Philip Pullman's His Dark Materials triology are books that I discovered as an adult, working in Waterstone's bookshop (what a great job - I bought so many books during those few years!). I used to work mainly in the children's section, and read these having seen so many older children buy them. The Oxford aspect is a real pull as I had the most wonderful three years there as a student, and it makes them feel instantly familiar. I've read these books at least 10 times each and still find myself avidly turning the pages. Lyra's character is so utterly compelling and her Oxford is so vivid, I was a total convert from the first chapter where we saw the Master poison the Tokay!

Harry Potters

I'm ending this post with Harry Potter, not because they're my favourite books of all those in this post but because they're where I ended up. And I say 'ended up', but should rather say 'read in rotation'. You see, I started my 'staying on the right side of sane' reading list a couple of weeks before the big due date just thinking 'one more book and I'll probably have the baby'. The days, then weeks dragged on (the little miss was 10 days late, but after a false alarm a fortnight before my due date, this seemed like forever) and I grew steadily more antsy and fidgety and fed up and tearful. So while the other books got me through the early days (I read each several times over), by the time I'd got to the overdue stage all I could cope with was Harry Potter. What mashed potato is to food , Harry potter is to books - total comfort reading (and lest anyone think I'm damning with faint praise, I'll remind you I've already shared my love of potatoes on this blog, starchy perfection!).

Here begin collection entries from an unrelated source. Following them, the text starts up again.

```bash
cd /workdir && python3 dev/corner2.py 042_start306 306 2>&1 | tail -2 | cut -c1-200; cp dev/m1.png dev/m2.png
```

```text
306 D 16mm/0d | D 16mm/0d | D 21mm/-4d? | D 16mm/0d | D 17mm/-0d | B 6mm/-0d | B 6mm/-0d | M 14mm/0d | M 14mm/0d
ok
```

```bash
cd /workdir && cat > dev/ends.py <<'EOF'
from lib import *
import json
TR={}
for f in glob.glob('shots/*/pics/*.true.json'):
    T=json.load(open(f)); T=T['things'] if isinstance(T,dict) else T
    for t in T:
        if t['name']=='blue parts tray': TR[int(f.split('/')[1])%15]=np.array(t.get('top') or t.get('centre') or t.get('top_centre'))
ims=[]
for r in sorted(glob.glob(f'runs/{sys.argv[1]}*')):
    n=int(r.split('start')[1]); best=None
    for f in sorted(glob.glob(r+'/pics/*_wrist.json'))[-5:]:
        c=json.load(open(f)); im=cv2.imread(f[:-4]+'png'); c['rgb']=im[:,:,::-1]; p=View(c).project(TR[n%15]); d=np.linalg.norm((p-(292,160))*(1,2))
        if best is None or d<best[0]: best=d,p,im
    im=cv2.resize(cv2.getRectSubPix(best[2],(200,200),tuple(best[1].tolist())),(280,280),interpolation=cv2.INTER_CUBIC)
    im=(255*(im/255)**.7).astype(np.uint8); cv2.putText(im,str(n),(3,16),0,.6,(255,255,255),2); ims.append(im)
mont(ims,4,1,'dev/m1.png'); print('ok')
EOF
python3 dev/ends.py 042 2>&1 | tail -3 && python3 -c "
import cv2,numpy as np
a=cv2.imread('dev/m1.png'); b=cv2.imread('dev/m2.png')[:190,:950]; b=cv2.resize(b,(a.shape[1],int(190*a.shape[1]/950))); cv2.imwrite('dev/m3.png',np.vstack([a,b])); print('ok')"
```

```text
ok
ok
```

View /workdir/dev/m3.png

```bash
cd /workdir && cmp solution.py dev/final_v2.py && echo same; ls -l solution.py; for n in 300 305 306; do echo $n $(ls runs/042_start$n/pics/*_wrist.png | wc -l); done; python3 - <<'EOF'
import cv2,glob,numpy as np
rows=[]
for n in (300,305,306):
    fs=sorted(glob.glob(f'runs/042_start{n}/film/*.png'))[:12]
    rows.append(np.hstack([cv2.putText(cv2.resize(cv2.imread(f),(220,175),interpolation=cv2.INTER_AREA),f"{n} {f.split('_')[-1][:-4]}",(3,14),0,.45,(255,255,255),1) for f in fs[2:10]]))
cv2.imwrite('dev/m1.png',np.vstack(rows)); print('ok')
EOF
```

I read them all, one after the other, then again, and again, in order, out of order, starting the next as I put the last one down, starting the same one I'd just finished again. Honestly, I don't even want to think about how many times I read each of them in that final week. It was a lot, and you probably wouldn't believe me. This makes me sound even more crazy than I was, but it was all I could think of doing. I was reading The Order of the Phoenix the night I gave birth to my daughter. I remember at 8.30, with these huge contractions, reading through the pain. When, at 11.30pm, I had to put the book down as I couldn't actually face reading it any longer, that was when I knew I had to go to the hospital!

Thank you, Harry Potter, you really kept me going.

Books really are the best kind of escapism. I sort of wish I wasn't such a devourer of them as I'm always so sad when I've finished, but the books I love most I am incapable of rationing.

Read these books, read them all.


  1. Ok then, that'll be me getting some Alan Garner in for myself...

    I also have the audio books of Pullman, and I used to listen while I sewed. They are so brilliantly done I think you would love them. Warning though - ended up sobbing with my head on the sewing table when Lee Scoresby died.

  2. thanks for the great list! Dark Materials has been on my list for aaaggeeeesss, now- I'm finally going to read it! Thanks for reminding me!

  3. Jo - Saints & Pinners19 March 2011 at 23:09

    If you like sparse, then I wholly recommend anything by Tove Jansson - just beautiful, real, and wise. Her books for adults are published by Sort Of books - they have published some truly gorgeous Moomin books too.

  4. I love your recommended reads, mainly as I share some of them as favourites too which makes me think I would love the ones I haven't read yet (Alan Garner). If you like those have you read the Dark is Rising series? Really good Welsh connection there too, I have a soft spot for Wales as I lived in Swansea for a year when I first came to the UK. The thing I find quite sad about reading is that I devour books and then feel quite sad that I will never have the joy of reading that book again for the first time. There's nothing like reading a book that rocks your world for the first time. Happy page turning.